第26章 帰郷
「…カッコイイっすね、中原さん。……それじゃ、そんな中原さんに一つ…この子の魂魄や器を救えるかもしれない方法を教えておきましょう」
「え…そ、そんな方法が…!?」
「絶対に成功するという保証はありませんが、恐らく無理な話でもない。現に、貴方は身体の中にその核を半分取り込めている……認められているんです、この子に」
それが何を意味するのか。
それが、何を可能にするということなのか。
蝶がこの世界を追放されるに至る経緯から、事細かに話を聞いて、それに基づく理論を展開され、目の前の男の頭の中にまた少し悪寒がした。
科学者というものは、恐らくそういうものなのだろう…しかし、言われれば納得のいくような理論ばかりで、確かに“無理な話でもない”。

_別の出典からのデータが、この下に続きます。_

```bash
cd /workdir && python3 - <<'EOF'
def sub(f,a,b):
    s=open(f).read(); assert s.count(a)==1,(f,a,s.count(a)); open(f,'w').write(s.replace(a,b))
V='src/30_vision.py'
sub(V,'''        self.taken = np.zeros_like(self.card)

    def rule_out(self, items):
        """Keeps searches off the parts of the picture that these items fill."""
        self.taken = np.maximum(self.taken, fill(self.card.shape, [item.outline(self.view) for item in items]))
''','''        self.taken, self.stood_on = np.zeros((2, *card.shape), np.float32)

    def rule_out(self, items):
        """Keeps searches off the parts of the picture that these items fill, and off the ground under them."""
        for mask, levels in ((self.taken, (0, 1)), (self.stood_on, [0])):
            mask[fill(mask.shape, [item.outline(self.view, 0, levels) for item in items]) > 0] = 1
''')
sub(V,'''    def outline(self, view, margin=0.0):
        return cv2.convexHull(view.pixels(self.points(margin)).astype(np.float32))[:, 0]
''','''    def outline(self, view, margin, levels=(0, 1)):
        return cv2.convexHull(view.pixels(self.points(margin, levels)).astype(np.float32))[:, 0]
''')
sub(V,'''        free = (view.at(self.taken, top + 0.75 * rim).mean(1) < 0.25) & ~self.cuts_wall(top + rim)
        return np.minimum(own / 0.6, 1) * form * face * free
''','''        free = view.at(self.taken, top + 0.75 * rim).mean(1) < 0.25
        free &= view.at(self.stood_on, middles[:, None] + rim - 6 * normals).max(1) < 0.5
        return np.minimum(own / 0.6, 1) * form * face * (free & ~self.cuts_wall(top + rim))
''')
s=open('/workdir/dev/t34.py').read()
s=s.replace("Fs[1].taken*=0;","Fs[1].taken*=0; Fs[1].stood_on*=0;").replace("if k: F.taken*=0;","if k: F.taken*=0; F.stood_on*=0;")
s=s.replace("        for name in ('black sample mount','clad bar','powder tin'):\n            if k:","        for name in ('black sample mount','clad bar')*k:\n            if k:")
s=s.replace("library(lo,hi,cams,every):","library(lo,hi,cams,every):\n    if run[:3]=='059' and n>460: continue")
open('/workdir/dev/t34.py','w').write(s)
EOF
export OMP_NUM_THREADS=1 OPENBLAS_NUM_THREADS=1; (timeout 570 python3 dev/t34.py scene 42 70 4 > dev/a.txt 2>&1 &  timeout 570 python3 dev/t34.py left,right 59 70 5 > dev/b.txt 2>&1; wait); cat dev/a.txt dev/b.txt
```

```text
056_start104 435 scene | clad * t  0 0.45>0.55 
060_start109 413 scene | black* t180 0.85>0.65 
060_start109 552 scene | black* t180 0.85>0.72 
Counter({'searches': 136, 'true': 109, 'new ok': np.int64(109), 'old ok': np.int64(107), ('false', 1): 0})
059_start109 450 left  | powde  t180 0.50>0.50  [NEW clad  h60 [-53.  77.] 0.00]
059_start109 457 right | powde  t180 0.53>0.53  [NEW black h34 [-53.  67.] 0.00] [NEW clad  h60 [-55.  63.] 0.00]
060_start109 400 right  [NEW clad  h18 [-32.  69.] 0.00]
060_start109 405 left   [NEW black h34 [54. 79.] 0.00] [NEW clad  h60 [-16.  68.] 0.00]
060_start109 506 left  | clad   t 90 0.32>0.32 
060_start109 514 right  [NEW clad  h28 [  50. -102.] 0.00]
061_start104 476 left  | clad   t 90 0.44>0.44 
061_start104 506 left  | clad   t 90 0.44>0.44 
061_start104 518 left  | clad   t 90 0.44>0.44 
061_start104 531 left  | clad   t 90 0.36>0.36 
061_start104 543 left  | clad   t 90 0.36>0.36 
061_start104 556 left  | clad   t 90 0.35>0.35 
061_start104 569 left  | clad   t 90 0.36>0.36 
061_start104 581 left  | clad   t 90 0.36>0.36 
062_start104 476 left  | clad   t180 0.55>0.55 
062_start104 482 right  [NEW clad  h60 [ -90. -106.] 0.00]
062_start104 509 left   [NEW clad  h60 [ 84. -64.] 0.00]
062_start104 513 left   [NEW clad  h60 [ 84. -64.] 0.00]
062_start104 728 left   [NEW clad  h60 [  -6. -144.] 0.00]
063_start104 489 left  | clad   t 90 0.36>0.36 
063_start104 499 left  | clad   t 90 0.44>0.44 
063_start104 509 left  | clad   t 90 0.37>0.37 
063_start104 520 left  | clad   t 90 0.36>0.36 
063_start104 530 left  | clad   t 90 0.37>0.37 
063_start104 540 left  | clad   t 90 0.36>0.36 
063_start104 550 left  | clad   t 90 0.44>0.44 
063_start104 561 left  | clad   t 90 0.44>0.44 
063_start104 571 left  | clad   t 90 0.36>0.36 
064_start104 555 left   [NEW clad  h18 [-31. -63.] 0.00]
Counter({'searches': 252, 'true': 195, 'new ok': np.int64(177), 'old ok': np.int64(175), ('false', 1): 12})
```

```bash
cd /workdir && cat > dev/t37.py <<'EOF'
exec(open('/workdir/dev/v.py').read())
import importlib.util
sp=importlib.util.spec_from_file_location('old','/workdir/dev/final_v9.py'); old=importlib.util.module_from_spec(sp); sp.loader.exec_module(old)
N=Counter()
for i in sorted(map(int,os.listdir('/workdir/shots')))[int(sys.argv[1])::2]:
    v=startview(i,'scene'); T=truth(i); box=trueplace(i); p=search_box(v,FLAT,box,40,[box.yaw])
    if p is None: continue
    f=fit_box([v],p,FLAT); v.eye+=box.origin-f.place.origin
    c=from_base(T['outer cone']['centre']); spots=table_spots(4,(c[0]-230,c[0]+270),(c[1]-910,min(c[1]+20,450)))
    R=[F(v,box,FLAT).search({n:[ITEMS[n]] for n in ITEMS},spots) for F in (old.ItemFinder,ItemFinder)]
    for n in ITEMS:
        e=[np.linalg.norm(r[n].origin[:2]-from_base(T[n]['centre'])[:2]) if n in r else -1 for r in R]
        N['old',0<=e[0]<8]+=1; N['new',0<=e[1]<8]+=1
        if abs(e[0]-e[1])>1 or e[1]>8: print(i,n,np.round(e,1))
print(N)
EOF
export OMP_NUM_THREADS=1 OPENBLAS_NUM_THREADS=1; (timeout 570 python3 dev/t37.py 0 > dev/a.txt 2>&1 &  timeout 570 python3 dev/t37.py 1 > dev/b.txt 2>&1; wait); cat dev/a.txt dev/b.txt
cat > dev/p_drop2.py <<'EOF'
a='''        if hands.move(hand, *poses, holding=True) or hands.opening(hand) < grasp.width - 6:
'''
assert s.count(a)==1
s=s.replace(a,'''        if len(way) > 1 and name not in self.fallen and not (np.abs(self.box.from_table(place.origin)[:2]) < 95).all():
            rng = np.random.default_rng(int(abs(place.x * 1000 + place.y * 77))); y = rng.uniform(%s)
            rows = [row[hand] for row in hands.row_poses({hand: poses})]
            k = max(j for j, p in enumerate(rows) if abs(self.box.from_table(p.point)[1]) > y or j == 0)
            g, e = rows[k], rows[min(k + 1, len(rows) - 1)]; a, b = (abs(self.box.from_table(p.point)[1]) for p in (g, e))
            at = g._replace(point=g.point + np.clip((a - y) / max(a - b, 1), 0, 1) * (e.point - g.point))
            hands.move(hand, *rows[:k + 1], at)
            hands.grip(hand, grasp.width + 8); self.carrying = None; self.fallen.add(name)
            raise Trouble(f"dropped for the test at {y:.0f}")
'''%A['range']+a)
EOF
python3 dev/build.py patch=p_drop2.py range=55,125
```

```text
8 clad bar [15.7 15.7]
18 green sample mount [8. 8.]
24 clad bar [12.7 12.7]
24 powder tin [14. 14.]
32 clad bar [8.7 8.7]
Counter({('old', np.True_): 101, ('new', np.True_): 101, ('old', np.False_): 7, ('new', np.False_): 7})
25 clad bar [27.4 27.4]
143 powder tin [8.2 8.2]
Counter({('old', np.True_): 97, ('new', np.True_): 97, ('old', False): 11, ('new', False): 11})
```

「…俺が聞いていた蝶からの話とは、また少し違うみたいだな?」
「それはいつ頃に聞かされた話です?…核を分ける前なんじゃあないですか?」
「!!…確かに」
「この子に心の底から絶対服従を誓わせるだなんて……普通に生きてる人間だってそんなこと到底不可能な話なんだ、それこそ普通は無理な話です。けど、貴方はそれをやってのけてしまった…だからこそ、このように“比較的平和な”解決策が生まれた」
逆に言えば、俺でも認められたのはようやくのことであるということだ…もしも今ほどではないような状況で受け取っていれば、それこそ俺の器が耐えきれなかったかもしれないような。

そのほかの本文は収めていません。